On the verge of a whole new season for acclaimed HBO series True Detective, set to start in the mid of summer 2015, creator, writer and director Nic Pizzolatto celebrated a well deserved victory for best drama series at this year’s Writers Guild Awards.
“We’re about halfway through filming season two,” he said in his acceptance speech. “I hope you like it. It could be the end of me.” Honored and shocked at hearing his name as the winner, he found the time to crack a joke from the podium, “From the bottom of my heart, this means the world to me. Next year it’s going to mean even more when I’m looking for a job.”

Nic Pizzolatto, credited as single writer on the show, the true brainchild of his creative mind, saw the project, originally conceived as a novel, all the way through.

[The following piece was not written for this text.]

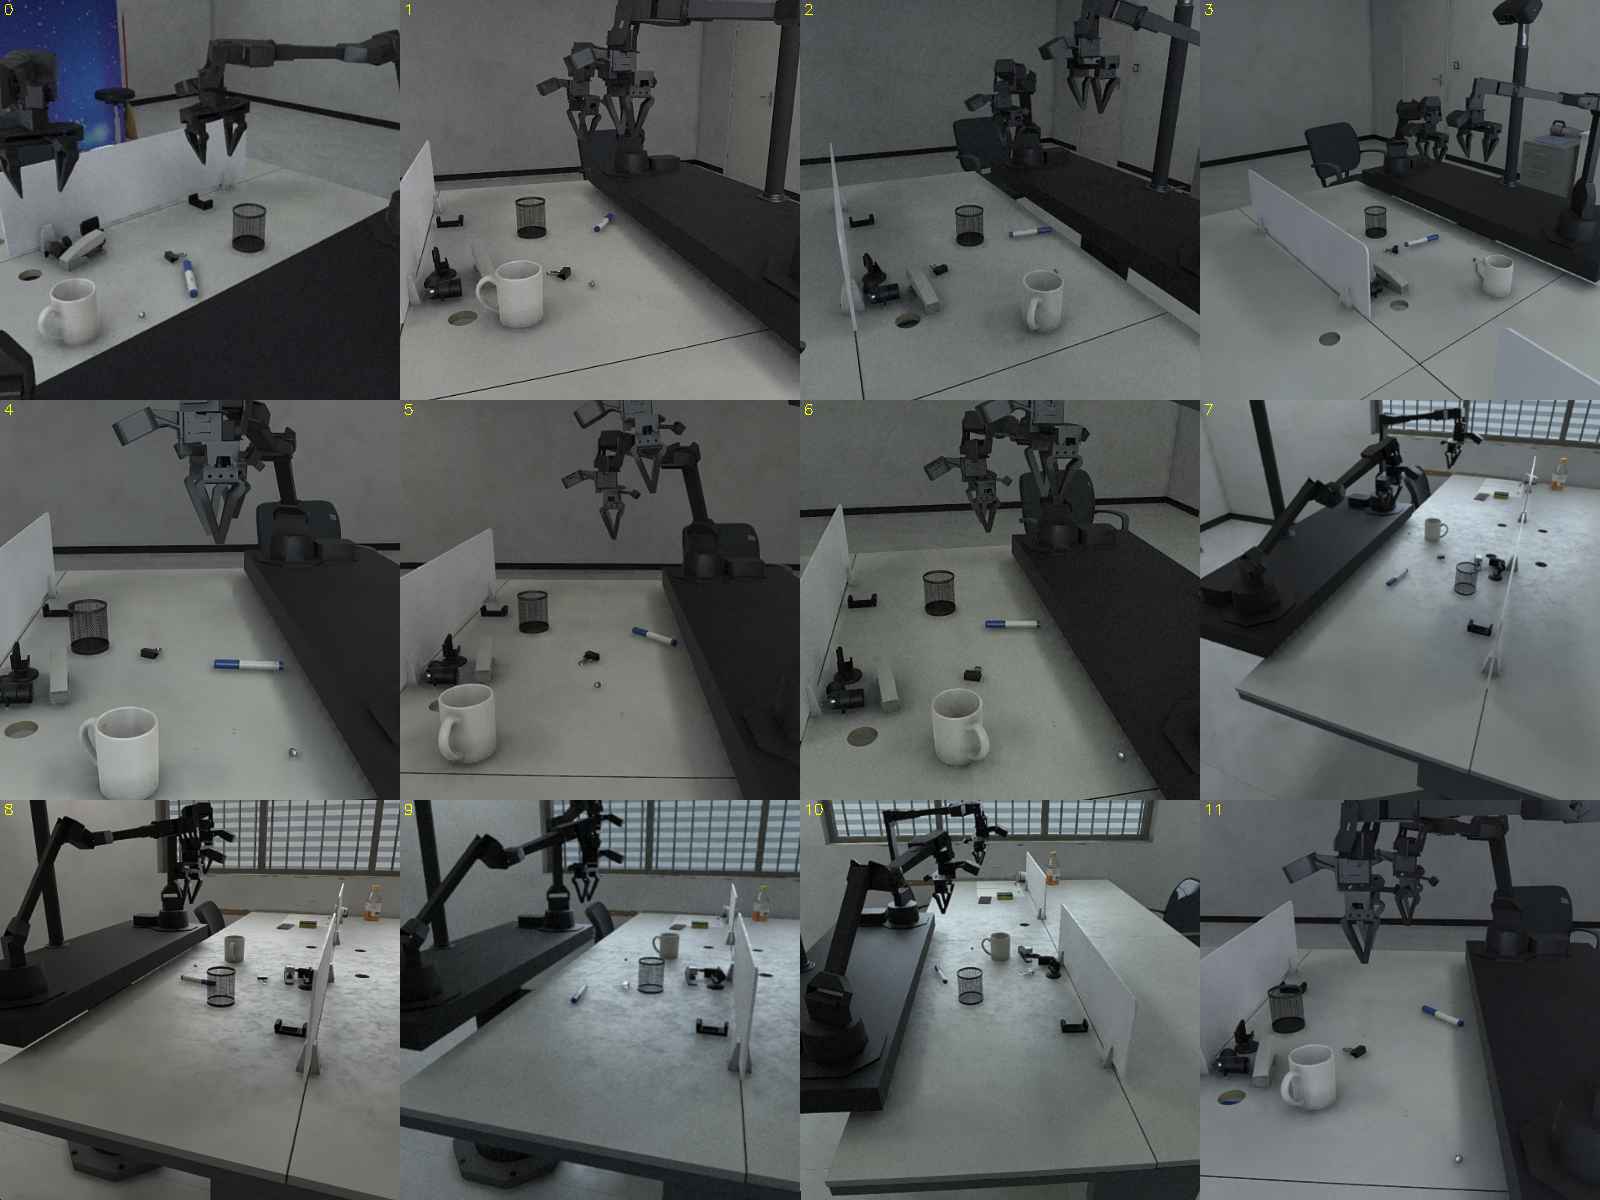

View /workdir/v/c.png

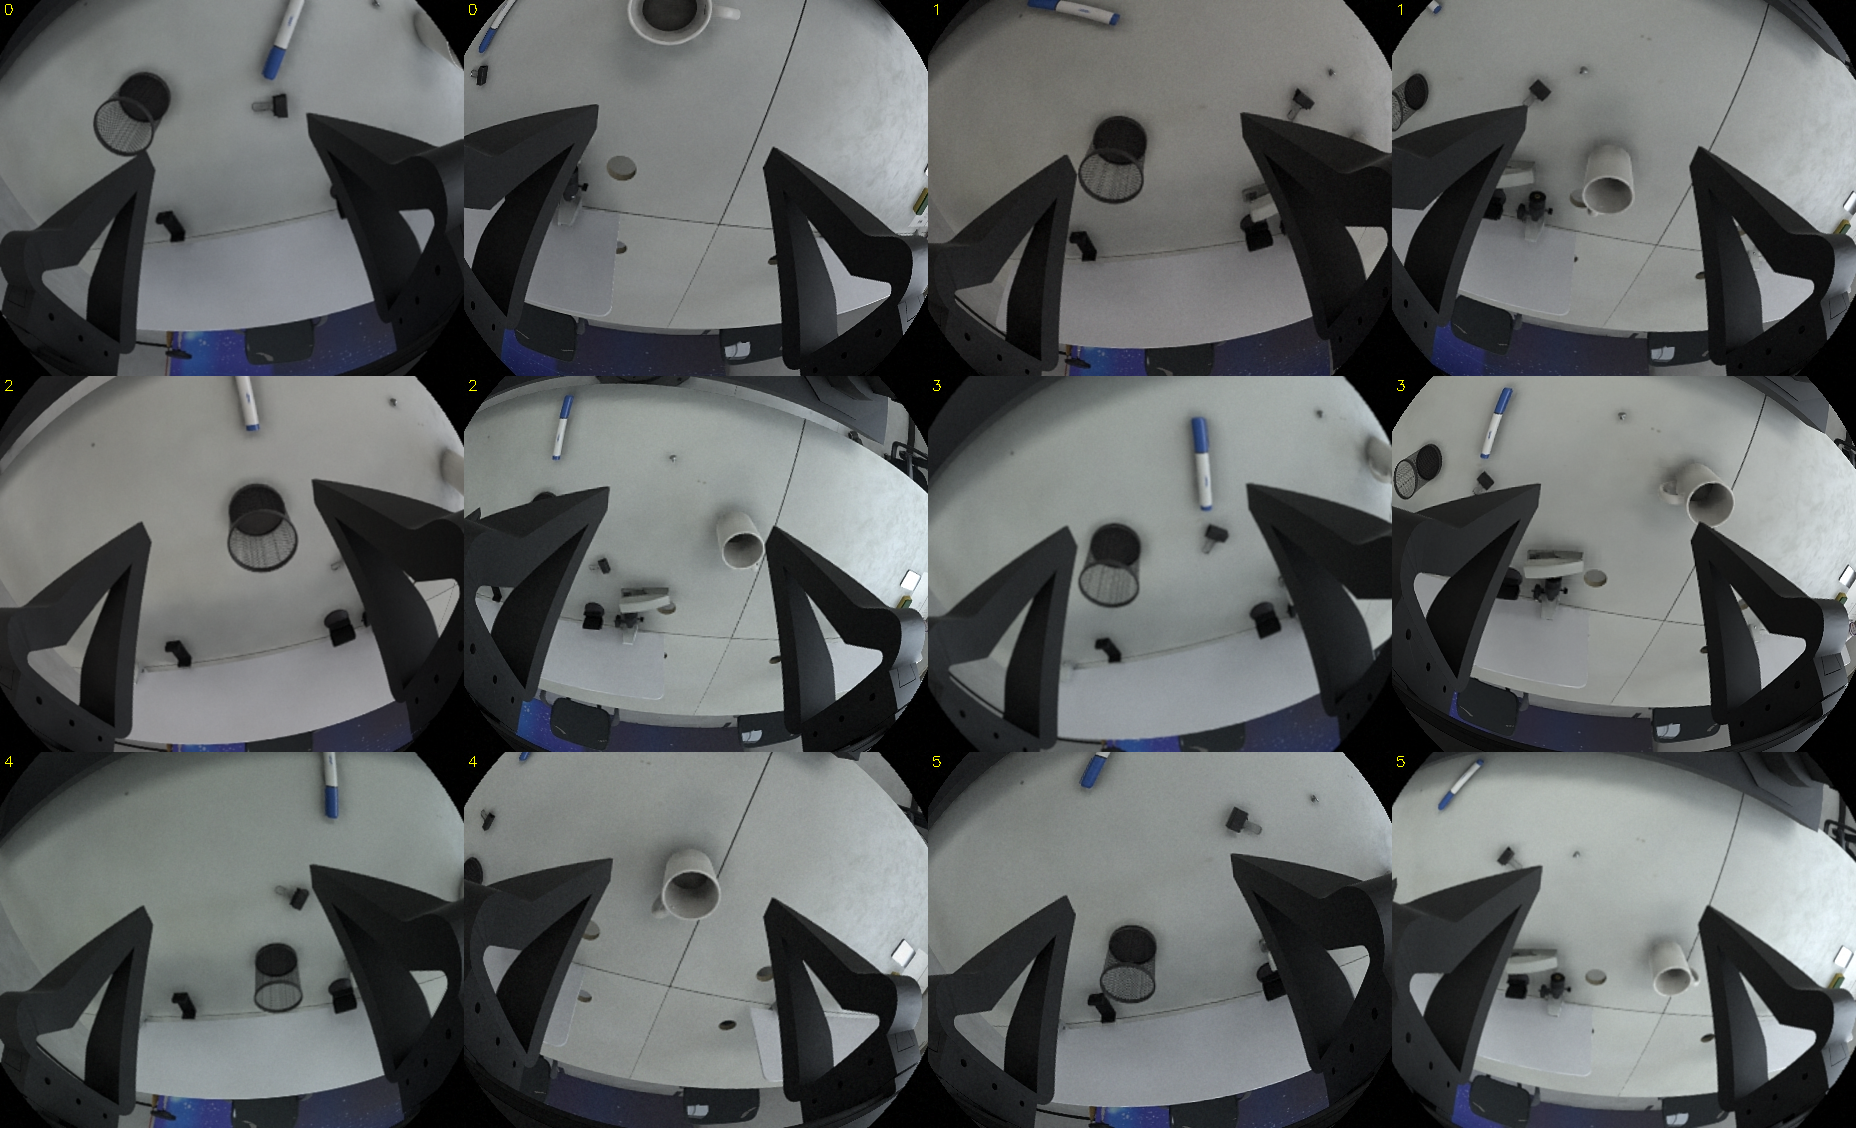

In fact Pizzolatto is pretty new to Hollywood, he was an accomplished author of novels and short stories before fulfilling his dream of becoming a screenwriter.
He was working on a few ideas for his next novel when, in the summer of 2010, he decided to get into film and TV writing; so he developed his police procedural concept as a TV pilot instead.
It was a troubled and unique journey to get to the place of being today’s most regarded screenwriter.
Thanks to a visual arts scholarship he was able to attend the Louisiana State University, from which he graduated with a B.A. in English and philosophy. And it shows in the rich characters and philosophical structure that defines True Detective.
The death of his fiction professor and mentor was a devastating moment which led him in temporary abandoning his calling and take part-time jobs like bartending in Austin, Texas. But the writing bug resurfaced and he enrolled in the MFA program at the University of Arkansas. While there he collected prizes for his poetry and saw his works published on The Atlantic Monthly. He also started teaching fiction and literature at the University of North Carolina at Chapel Hill, the University of Chicago, and DePauw University.

In the meantime two of his books were published; it gave him initial gratification, but he was aiming higher. If he was going to get into the Hollywood system, he was going to do it on his own terms, without anybody calling the shots for him. After a brief stint into TV writing for the AMC’s show The Killing, he knew he needed to have full control over the material, he needed to become what is called a showrunner.
He locked himself up in a converted garage in Van Nuys and three months later he had a full script ready for True Detective. The problem at that point was gaining the trust of HBO executives to leave everything in the hands of a relatively newcomer but Pizzolatto’s singular vision won them over. Favoring characters development over the investigation aspect of the story was what set the show apart from everything seen before.
In person Pizzolatto appears to be as sharp-witted, enigmatic and with a built-up resentment towards the past as the protagonists of his show. He’s proud of calling himself Italian but at the same time he seems at odds with the heritage.
It’s probably because he didn’t have a happy childhood, as a child he lived in a poor rural area in Louisiana, he had to find escape in literature which was greatly missed at home and, when he hit seventeen, he clashed with his parents and left for good. He hinted at this, without getting too much into it, while conversing about the origin of his last name, “I’m very Italian, I even write very Italian.
Both my grandparents were from Italy, from Sicily; my grandfather being from Palermo. There may even be a small town called Pizzolatto. I visited Italy once but I don’t know much about my history, because I have a complicated relationship with my family.” So it’s the work that speaks for the man.
From the beloved and critically praised novel Galveston to the show that has been saluted as an instant classic, his stories go beyond the clichés of the noir; not a simple whodunit, which Pizzolatto wasn’t interested in anyway, but a far richer portrait of life. His entertainment efforts expand on theology, existentialism, philosophy, human interactions, faith and death, and they have become a window into the mind and soul of this very gifted artist.